Вроде бы экономика, правда, очень странная. Но как уже отмечалось выше, сюда вплетается и политика. В такой «сдаче» неодарвинисты видят и развитие демократии, т. е. равенство: у всех мужчин по одной жене. Райт не случайно акцентирует внимание на том, что в иерархических обществах, особенно деспотического типа, господствовала полигамия, сохранившись по настоящее время в недемократических обществах. Например, король племен зулу монополизировал более сотни жен, в обществе инков их начальники в зависимости от ранга имели от 6 до 30 жен, а один император Марокко владел 860 женами, которые родили ему 888 детей[77]. В демократических же обществах моногамия сопровождалась более широким распределением политической власти. В результате «конечная ширина (видимо, этой власти. — А.Б.) определялась формулой: один мужчина — один голос и один мужчина — одна жена» (р. 99). И главный вывод, вытекающий из объяснения неодарвинистов: «Исходя из человеческой природы, моногамия есть прямое выражение политического равенства среди мужчин» (там же).
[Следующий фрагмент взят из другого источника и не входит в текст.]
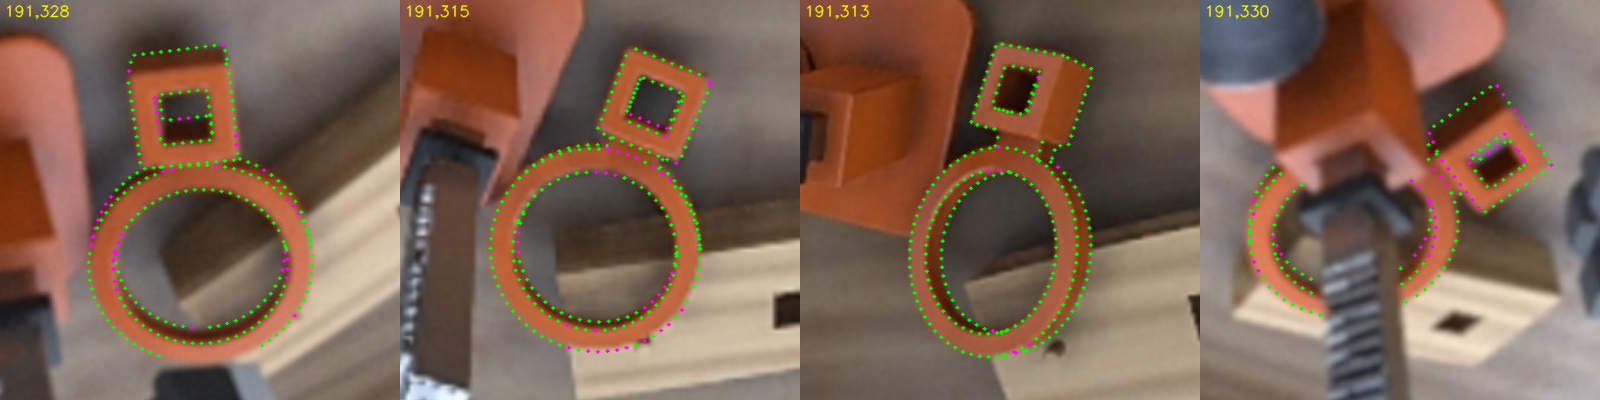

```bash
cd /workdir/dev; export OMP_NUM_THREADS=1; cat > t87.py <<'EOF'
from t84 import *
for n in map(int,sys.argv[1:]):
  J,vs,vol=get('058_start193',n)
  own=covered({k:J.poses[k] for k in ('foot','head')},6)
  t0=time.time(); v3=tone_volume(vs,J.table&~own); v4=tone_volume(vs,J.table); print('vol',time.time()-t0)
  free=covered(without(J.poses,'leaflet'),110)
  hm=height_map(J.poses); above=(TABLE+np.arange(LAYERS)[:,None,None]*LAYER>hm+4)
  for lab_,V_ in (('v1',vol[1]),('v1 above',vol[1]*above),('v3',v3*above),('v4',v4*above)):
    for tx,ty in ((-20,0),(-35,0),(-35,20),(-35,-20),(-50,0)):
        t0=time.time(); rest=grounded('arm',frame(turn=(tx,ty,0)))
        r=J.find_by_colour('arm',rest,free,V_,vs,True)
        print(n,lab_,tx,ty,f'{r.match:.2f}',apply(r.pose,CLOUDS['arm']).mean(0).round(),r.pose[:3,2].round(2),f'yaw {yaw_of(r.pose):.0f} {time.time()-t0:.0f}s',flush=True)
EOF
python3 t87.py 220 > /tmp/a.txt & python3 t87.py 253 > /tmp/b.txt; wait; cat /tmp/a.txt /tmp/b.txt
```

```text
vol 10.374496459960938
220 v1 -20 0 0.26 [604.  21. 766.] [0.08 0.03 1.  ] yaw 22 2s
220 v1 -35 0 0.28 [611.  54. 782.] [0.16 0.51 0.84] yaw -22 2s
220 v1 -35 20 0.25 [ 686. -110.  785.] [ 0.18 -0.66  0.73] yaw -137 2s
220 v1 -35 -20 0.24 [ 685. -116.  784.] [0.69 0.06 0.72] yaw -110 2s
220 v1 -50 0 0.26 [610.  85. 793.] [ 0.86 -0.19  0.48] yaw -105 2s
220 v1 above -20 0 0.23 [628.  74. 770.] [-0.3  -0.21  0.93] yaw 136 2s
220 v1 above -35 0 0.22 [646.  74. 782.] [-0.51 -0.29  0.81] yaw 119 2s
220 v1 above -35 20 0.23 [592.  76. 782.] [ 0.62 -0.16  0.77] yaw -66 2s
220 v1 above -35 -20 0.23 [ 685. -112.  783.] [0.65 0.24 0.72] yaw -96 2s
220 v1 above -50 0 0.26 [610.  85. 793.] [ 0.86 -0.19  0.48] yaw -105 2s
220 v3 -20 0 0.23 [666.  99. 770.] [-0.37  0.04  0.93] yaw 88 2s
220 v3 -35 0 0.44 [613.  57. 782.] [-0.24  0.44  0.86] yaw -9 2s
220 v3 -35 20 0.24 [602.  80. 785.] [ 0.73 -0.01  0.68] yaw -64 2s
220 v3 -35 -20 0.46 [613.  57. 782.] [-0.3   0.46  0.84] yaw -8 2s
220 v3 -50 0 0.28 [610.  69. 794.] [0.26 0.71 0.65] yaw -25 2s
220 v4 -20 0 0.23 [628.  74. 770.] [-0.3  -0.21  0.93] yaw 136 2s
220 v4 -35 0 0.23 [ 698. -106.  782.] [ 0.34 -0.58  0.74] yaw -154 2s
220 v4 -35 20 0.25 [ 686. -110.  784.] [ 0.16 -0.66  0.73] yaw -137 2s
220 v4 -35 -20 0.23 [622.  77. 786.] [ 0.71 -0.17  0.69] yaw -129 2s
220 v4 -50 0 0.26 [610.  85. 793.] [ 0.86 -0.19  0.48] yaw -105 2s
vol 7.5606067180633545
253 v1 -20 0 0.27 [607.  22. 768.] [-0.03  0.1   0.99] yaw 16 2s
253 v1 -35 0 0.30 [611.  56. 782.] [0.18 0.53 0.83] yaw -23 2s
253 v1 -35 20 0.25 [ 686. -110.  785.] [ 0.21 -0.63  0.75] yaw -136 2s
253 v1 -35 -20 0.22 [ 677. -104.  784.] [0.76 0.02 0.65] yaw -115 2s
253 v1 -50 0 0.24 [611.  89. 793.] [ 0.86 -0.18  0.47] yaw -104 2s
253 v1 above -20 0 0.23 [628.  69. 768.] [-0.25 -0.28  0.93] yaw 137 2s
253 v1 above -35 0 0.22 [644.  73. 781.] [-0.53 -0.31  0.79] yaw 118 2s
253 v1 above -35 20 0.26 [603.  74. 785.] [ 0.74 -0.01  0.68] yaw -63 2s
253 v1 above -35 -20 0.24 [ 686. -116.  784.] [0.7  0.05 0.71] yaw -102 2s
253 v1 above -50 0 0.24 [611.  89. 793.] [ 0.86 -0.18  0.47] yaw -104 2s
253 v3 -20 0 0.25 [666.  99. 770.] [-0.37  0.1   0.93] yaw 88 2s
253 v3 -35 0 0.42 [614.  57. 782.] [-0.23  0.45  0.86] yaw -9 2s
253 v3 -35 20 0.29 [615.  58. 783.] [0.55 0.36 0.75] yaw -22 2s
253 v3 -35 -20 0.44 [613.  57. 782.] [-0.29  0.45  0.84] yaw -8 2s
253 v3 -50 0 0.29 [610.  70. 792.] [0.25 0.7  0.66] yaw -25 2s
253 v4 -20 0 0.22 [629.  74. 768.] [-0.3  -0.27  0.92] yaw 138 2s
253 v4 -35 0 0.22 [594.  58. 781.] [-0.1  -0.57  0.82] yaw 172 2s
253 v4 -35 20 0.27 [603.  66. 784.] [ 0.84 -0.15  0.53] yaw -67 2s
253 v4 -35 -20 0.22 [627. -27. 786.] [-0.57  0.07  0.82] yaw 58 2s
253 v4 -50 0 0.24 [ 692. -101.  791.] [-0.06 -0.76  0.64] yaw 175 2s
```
Спорить с такими авторами так же бессмысленно, как и опровергать бред астрологов о том, что не вовремя упавшая звезда в галактике Андромеда послужила причиной распада СССР. Привел же я их рассуждение только затем, чтобы читатель знал, что среди тех, кто подвизается в науке, шарлатанов ничуть не меньше, чем в лженаучных дисциплинах (НЛО, парапсихология и прочая бредология).